Isso leva a absurdos como o que vimos no caso de Masson e até a coisas piores. Na China, por exemplo, existe um fenômeno conhecido como "hit and kill" sobre o qual já escrevi algumas vezes. Ele se resume ao seguinte: quem atropela alguém na China não socorre. Prefere matar. Sai 10 vezes mais barato pagar indenização à família do morto do que pagar despesas médicas ou indenizar alguém que tenha sofrido lesão por atropelamento. Jogue "hit and kill" no Google e ele mesmo completa: hit and kill China. Já falamos muito disso em outros artigos. Neste, preferimos apenas citar que ele infelizmente existe. E segue uma lógica horrível de conceber. Mas que, infelizmente, também acontece no Brasil. Com raízes históricas.

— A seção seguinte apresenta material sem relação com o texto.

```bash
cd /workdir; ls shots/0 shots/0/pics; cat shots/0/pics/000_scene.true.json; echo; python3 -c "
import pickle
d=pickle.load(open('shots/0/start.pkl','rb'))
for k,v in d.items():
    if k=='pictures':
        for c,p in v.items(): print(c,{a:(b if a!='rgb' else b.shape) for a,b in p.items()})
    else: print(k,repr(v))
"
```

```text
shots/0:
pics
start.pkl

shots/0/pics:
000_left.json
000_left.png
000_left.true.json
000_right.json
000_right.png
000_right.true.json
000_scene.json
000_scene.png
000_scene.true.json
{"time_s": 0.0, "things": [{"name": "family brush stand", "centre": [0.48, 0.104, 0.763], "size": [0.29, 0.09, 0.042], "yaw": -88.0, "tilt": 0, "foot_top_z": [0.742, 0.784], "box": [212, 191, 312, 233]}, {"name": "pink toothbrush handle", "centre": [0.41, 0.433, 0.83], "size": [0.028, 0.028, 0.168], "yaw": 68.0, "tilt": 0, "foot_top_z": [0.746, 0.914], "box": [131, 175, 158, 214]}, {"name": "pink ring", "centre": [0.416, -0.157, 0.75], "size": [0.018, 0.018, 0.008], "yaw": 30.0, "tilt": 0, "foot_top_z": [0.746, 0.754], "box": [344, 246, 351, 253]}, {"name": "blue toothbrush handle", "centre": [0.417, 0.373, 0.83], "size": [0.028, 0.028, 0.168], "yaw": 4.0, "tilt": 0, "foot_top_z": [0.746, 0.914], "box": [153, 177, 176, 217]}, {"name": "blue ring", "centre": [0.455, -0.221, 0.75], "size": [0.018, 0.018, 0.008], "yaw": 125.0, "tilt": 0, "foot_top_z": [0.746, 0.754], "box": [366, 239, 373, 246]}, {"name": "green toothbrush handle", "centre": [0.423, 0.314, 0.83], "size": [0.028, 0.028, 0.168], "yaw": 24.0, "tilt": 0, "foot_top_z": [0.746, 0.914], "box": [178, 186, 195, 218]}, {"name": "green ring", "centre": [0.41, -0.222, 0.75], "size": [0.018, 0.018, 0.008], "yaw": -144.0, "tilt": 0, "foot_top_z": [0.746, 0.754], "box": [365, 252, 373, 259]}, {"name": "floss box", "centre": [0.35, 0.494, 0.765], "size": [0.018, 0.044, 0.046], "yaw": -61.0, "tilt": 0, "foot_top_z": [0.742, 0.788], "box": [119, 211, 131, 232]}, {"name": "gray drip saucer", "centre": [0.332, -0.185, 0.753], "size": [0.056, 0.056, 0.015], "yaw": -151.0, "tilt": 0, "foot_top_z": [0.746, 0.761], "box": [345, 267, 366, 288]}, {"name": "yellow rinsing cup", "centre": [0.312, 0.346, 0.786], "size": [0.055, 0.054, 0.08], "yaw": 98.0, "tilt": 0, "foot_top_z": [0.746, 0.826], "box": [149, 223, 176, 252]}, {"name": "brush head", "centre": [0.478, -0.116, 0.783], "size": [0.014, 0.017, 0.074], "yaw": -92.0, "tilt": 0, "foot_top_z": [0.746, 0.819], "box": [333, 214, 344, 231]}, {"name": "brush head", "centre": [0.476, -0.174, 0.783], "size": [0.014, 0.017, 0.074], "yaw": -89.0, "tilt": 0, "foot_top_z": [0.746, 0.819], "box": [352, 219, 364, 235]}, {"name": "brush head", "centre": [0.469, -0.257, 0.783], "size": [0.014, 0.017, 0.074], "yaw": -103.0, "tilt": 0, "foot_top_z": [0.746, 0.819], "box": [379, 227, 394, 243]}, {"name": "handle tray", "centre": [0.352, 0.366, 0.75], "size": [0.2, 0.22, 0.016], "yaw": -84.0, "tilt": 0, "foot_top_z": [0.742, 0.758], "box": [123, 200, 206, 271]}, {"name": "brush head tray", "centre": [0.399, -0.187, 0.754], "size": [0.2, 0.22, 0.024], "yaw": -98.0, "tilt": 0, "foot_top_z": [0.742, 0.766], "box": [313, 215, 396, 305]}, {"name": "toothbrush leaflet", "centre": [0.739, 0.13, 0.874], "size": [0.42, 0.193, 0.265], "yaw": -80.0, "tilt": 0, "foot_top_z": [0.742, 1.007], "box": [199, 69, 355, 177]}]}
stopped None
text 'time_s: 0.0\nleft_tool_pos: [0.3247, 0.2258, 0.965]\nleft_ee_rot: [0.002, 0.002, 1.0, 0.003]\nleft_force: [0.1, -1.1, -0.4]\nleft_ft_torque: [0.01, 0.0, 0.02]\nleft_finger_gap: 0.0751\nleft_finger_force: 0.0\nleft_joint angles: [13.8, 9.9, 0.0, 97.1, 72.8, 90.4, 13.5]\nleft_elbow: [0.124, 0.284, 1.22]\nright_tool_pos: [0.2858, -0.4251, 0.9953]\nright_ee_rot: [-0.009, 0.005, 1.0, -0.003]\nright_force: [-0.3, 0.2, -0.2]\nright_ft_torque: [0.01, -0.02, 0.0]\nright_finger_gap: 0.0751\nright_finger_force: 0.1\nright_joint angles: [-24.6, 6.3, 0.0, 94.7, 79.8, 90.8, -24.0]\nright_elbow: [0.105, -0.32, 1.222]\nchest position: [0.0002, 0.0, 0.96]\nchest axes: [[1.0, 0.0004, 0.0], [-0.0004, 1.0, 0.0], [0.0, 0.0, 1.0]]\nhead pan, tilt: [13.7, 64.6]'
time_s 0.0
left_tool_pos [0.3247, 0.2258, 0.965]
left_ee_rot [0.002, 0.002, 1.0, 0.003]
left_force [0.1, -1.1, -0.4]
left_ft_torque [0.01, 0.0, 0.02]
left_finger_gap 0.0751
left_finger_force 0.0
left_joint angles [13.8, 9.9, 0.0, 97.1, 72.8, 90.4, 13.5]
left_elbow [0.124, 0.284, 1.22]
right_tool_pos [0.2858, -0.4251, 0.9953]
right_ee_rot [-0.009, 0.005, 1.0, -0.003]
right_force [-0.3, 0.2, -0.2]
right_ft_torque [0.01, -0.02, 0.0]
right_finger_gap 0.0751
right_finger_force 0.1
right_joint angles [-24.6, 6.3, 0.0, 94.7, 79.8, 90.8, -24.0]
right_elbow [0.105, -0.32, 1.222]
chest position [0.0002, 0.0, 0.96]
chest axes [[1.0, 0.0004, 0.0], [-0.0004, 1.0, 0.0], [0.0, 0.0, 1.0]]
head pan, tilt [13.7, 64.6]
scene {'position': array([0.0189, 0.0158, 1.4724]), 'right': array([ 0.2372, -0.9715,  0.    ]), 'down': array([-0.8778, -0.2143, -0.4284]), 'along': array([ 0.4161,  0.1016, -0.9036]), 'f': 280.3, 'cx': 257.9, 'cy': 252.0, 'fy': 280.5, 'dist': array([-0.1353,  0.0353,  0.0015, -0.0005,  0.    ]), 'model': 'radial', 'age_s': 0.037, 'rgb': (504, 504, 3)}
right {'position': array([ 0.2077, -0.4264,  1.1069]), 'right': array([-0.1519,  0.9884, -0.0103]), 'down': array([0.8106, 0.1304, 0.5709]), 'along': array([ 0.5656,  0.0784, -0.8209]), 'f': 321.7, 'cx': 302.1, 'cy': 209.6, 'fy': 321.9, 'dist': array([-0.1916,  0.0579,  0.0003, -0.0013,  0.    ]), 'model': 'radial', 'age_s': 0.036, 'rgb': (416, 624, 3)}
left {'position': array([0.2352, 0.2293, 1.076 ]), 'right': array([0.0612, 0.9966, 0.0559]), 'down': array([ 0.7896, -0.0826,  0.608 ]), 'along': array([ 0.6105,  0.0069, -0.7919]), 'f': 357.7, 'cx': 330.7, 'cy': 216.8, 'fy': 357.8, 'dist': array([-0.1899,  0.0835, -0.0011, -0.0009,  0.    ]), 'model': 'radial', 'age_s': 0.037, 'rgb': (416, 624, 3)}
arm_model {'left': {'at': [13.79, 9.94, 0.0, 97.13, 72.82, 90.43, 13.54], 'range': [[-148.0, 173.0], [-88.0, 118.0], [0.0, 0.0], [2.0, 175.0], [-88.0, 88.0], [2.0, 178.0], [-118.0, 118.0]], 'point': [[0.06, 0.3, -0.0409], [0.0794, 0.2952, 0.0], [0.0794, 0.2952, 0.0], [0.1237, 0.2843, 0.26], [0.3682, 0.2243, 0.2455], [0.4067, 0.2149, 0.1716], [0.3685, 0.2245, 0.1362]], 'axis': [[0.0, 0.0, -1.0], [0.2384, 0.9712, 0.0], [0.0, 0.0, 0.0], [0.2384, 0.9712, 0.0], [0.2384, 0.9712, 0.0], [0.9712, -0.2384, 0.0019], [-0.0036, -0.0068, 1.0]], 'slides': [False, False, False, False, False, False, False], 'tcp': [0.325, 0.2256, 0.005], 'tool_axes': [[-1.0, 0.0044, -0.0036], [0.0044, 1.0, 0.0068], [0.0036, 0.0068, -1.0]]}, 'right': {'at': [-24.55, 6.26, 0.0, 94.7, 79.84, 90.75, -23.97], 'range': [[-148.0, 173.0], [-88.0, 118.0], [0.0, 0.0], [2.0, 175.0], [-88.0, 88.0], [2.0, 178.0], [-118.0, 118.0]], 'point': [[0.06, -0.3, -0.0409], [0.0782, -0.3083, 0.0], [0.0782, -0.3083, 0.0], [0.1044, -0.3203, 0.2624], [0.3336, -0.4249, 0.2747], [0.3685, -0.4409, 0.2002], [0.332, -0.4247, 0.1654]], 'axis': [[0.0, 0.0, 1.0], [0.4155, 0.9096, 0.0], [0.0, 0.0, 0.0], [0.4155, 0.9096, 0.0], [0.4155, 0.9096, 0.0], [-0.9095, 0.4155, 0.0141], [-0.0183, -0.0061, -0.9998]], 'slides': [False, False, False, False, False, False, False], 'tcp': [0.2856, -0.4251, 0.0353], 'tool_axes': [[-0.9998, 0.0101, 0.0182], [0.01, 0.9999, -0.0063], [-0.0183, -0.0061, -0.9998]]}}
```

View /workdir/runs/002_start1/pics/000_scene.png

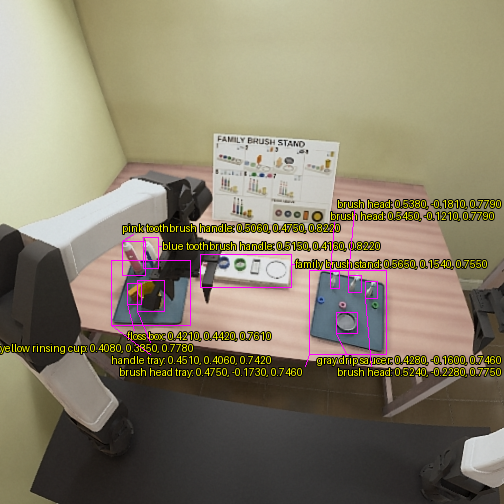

O historiador Nicolau Sevcenko defendeu em uma de suas palestras, ministrada na sede do jornal Folha de S.Paulo, que matar ao volante era prática recorrente e sem maiores consequências desde o início da história do automóvel no país. Citou uma série de exemplos, sendo um dos mais fortes o conto “O monstro de rodas”, publicado no livro “Brás, Bexiga e Barra Funda”, de Antônio de Alcântara Machado, de 1927. A história mostra o luto da família de uma menina atropelada por um ricaço e a indignação com o fato de que aquilo ficaria por isso mesmo. "Gaetaninho" também se encaixaria como exemplo ao mostrar como eram comuns os atropelamentos. Segundo Sevcenko, os motoristas chegavam a mirar nos pedestres, atropelando-os por diversão. Foi uma pena o historiador ter morrido em 2014. Tentei várias vezes resgatar sua palestra, mas não consegui. E surgem mais e mais exemplos de que matar ao volante é certeza de impunidade.
Em 11 de outubro de 2013, em Salvador, depois de uma discussão no trânsito, a médica Kátia Vargas Leal Pereira perseguiu e atropelou Emanuel Gomes Dias e sua irmã, Emanuele, que estava na garupa de sua moto. Tudo registrado em vídeo (o que você pode ver acima).
Ela responde por homicídio triplamente qualificado e deve ir a júri popular. Esperava-se que fosse julgada no ano passado. Talvez ele aconteça este ano. Talvez ano que vem. Depois que acontecer, Kátia pode apelar ao STF e esperar o julgamento em segunda instância em liberdade. O goleiro Bruno conseguiu...
Em 7 de maio de 2009, o deputado estadual Fernando Ribas Carli Filho, do Paraná, voou com sua VW Passat Variant blindada a 190 km/h pelo teto do Honda Fit de Gilmar Rafael Souza Yared, de 26 anos. Numa das principais avenidas de Curitiba. Ele havia bebido. No acidente, além de Yared, morreu também Carlos Murilo de Almeida, de 20 anos. O caso deve ir a júri popular este ano se os recursos do ex-deputado não forem mais aceitos. A demorar mais tempo, o processo corre o risco de prescrever. Como já aconteceu com tantos outros casos que contam com a ineficiência da Justiça brasileira para garantir a impunidade.
A história de Masson terminou naquela noite de sábado. A do julgamento de sua morte, se é que ele vai acontecer, deve se arrastar por anos. Enquanto isso, novas histórias pipocam na internet, como a de Victor Pinheiro, o ciclista atropelado de propósito em São Paulo, por sorte sem outras consequências que arranhões e indignação. Segundo a repórter que o entrevista, o motorista, se for encontrado, pode responder por lesão corporal culposa, ou seja, sem intenção de matar. Se você viu o vídeo, há de concordar que o que acontece é tentativa de homicídio.
O trânsito brasileiro mata 50 mil pessoas por ano. E o que mais choca é saber que uma parcela expressiva de toda essa gente pode ter sido morta de propósito. Sorte dos assassinos terem escolhido a arma certa para a empreitada. Uma que não exige porte, mas que transporta os malfeitores para onde eles quiserem. Inclusive para longe da cadeia onde eles deveriam estar.